5677 Aberdonia

Discovery
- Discovered by: E. Bowell
- Discovery site: Anderson Mesa Stn.
- Discovery date: 21 September 1987

Designations
- Named after: University of Aberdeen (Scottish university)
- Alternative designations: 1987 SQ_{1} · 1973 UL_{1} 1978 WN_{16} · 1989 AK_{8}
- Minor planet category: main-belt · Koronis

Orbital characteristics
- Epoch 4 September 2017 (JD 2458000.5)
- Uncertainty parameter 0
- Observation arc: 62.27 yr (22,744 days)
- Aphelion: 3.0052 AU
- Perihelion: 2.6635 AU
- Semi-major axis: 2.8344 AU
- Eccentricity: 0.0603
- Orbital period (sidereal): 4.77 yr (1,743 days)
- Mean anomaly: 49.056°
- Mean motion: 0° 12^{m} 23.4^{s} / day
- Inclination: 1.5003°
- Longitude of ascending node: 201.12°
- Argument of perihelion: 216.63°

Physical characteristics
- Dimensions: 8.19 km (calculated) 8.798±0.114 km
- Synodic rotation period: 5.0813±0.0410 h
- Geometric albedo: 0.24 (assumed) 0.250±0.022
- Spectral type: S
- Absolute magnitude (H): 12.6 · 12.4 · 13.224±0.003 (S) · 12.70±0.32

= 5677 Aberdonia =

Main-belt asteroid

5677 Aberdonia, provisional designation , is a stony Koronis asteroid from the outer region of the asteroid belt, approximately 8 kilometers in diameter. It was discovered on 21 September 1987, by American astronomer Edward Bowell at Lowell's Anderson Mesa Station in Flagstaff, Arizona, United States. The asteroid was named for the Scottish University of Aberdeen.

== Orbit and classification ==

The S-type asteroid is a member of the Koronis family, a group consisting of about 200 known bodies with nearly ecliptical orbits. It orbits the Sun in the outer main-belt at a distance of 2.7–3.0 AU once every 4 years and 9 months (1,743 days). Its orbit has an eccentricity of 0.06 and an inclination of 2° with respect to the ecliptic.

In 1954, a first precovery was obtained at Palomar Observatory, extending the body's observation arc by 33 years prior to its official discovery at Anderson Mesa.

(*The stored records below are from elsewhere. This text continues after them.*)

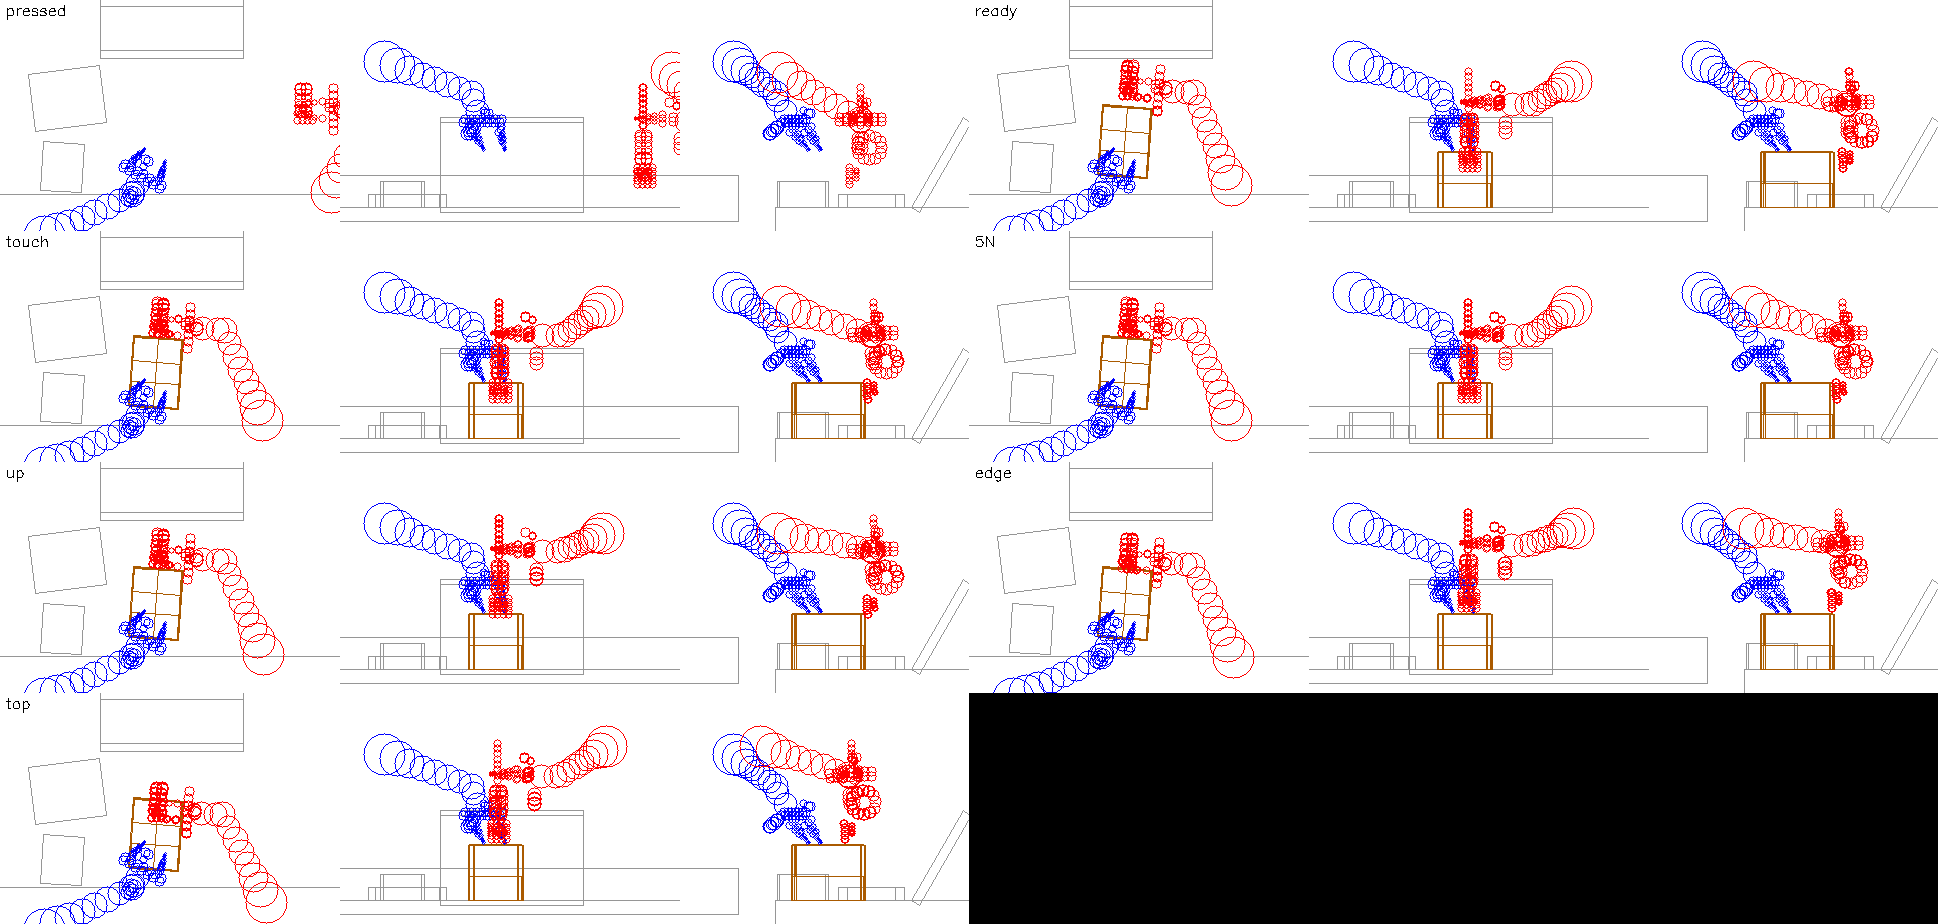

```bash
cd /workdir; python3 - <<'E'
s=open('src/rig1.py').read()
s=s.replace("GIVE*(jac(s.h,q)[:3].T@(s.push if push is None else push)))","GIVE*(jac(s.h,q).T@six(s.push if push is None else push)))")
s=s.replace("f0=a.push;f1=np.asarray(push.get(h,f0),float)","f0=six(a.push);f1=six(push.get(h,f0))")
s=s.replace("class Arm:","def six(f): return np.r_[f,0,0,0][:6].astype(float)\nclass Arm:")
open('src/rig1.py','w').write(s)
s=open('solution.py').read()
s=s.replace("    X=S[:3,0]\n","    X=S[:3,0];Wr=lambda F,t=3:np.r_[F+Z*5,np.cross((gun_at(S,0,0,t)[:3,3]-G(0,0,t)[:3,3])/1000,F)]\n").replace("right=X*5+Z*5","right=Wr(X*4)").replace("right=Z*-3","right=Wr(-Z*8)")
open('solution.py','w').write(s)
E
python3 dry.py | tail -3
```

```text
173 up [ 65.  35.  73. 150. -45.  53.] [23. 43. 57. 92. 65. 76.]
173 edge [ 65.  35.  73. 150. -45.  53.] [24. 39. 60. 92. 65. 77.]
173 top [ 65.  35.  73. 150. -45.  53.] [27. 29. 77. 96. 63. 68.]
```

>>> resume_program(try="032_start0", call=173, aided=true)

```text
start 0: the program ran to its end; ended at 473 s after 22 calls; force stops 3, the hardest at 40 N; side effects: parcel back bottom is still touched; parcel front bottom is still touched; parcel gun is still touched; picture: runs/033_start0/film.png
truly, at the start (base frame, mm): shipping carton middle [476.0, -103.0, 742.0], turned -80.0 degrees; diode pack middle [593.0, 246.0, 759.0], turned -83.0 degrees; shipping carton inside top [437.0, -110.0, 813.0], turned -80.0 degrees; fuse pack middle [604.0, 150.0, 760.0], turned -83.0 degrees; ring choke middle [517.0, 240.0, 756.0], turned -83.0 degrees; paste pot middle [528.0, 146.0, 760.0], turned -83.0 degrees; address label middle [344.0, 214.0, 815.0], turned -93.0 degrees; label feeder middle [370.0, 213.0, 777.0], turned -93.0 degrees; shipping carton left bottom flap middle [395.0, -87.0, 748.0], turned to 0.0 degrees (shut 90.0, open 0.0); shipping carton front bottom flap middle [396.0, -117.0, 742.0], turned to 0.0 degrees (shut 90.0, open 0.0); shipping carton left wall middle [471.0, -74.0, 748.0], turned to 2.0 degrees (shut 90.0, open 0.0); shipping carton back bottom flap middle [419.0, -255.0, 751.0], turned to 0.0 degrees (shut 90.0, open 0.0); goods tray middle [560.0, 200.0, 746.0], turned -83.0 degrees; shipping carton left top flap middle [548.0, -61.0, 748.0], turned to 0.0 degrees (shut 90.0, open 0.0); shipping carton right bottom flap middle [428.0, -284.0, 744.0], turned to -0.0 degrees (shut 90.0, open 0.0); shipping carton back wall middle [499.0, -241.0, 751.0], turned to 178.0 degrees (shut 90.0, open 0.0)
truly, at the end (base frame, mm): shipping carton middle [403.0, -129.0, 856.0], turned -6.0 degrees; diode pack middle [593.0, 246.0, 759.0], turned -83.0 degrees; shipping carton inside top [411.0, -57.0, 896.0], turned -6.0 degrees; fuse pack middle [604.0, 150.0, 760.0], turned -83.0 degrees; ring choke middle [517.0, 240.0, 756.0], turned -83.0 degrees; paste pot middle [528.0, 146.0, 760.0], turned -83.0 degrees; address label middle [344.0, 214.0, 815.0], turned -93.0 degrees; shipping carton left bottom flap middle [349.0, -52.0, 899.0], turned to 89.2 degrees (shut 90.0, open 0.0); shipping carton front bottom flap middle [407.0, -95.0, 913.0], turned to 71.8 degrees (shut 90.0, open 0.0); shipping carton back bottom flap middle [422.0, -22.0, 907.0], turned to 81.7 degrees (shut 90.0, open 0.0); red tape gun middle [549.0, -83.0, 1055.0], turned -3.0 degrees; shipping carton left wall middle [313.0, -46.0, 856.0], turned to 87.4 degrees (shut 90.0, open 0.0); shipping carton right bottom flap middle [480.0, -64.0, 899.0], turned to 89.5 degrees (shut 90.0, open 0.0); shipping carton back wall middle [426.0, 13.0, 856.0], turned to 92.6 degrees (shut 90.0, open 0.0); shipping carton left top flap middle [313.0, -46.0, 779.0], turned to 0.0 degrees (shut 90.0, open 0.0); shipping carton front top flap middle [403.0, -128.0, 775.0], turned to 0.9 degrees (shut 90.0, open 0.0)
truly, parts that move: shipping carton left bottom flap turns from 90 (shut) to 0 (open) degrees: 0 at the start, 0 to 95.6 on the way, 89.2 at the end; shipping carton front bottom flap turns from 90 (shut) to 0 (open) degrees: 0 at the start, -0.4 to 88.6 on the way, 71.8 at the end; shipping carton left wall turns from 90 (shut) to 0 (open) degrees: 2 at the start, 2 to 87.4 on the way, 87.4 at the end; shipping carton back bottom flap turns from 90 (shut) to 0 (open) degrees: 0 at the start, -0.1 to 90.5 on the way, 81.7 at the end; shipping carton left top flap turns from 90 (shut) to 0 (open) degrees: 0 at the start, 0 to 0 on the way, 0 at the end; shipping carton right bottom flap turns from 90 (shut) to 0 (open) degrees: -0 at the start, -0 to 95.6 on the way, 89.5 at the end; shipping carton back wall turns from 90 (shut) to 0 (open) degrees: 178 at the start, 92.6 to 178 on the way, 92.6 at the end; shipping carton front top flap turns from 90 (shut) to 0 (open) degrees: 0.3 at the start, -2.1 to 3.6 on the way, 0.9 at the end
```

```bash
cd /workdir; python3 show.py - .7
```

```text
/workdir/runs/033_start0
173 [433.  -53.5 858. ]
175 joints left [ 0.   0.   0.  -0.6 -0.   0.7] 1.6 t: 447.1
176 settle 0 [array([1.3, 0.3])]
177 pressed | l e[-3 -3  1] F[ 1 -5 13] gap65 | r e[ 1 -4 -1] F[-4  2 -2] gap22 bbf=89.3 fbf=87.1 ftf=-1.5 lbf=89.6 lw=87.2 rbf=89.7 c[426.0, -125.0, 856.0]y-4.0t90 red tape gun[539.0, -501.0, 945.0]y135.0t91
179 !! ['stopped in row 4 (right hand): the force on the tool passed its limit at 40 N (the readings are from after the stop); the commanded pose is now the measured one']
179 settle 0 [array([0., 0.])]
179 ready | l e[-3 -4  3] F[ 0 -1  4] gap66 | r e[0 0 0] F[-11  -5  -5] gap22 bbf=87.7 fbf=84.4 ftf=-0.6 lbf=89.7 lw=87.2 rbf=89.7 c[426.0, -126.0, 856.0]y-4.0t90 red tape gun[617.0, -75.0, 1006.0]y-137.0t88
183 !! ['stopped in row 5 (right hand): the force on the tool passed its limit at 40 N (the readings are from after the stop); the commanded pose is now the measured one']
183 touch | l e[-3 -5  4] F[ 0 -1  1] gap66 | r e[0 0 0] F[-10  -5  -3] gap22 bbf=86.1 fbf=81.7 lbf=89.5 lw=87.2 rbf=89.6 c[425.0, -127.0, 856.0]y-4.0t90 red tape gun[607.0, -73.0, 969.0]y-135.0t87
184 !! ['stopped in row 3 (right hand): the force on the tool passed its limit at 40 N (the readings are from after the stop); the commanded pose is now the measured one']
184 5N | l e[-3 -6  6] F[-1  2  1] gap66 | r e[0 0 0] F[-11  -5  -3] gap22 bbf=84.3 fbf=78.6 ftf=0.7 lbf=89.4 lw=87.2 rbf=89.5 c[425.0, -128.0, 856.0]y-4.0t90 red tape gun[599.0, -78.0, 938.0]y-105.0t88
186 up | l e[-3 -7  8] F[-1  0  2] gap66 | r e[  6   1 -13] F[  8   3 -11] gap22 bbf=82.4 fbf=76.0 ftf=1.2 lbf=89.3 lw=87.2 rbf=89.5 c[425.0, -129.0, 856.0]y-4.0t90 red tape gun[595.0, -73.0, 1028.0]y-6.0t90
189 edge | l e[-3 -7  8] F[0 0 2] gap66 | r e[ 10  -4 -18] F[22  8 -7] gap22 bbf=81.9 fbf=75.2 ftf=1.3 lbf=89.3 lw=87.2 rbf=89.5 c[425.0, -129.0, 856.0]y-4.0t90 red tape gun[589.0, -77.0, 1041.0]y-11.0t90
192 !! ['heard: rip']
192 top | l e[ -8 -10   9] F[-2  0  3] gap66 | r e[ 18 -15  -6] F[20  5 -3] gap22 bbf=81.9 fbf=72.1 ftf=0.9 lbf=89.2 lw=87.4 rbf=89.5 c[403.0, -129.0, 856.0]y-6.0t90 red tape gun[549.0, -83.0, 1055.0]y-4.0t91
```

== Physical characteristics ==

=== Lightcurves ===

In October 2011, a rotational lightcurve of Aberdonia was obtained from photometric observations at the Palomar Transient Factory in California. Lightcurve analysis gave a rotation period of 5.0813 hours with a brightness amplitude of 0.20 magnitude (U=2).

=== Diameter and albedo ===

According to the NEOWISE mission of NASA's space-based Wide-field Infrared Survey Explorer, Aberdonia measures 8.8 kilometers in diameter and its surface has an albedo of 0.25, while the Collaborative Asteroid Lightcurve Link assumes an albedo of 0.24 and calculates a diameter of 8.2 kilometers with an absolute magnitude of 12.6.

== Naming ==

This minor planet was named for the Scottish University of Aberdeen on its 500th anniversary in 1995. James Clerk Maxwell and George Paget Thomson are the university's best known former holders of chairs of natural philosophy.

The university is also known for its first chair of medicine in the English-speaking world, and for having taught astronomy already in the late 16th century. The approved naming citation was published by the Minor Planet Center on 15 February 1995 (M.P.C. 24765).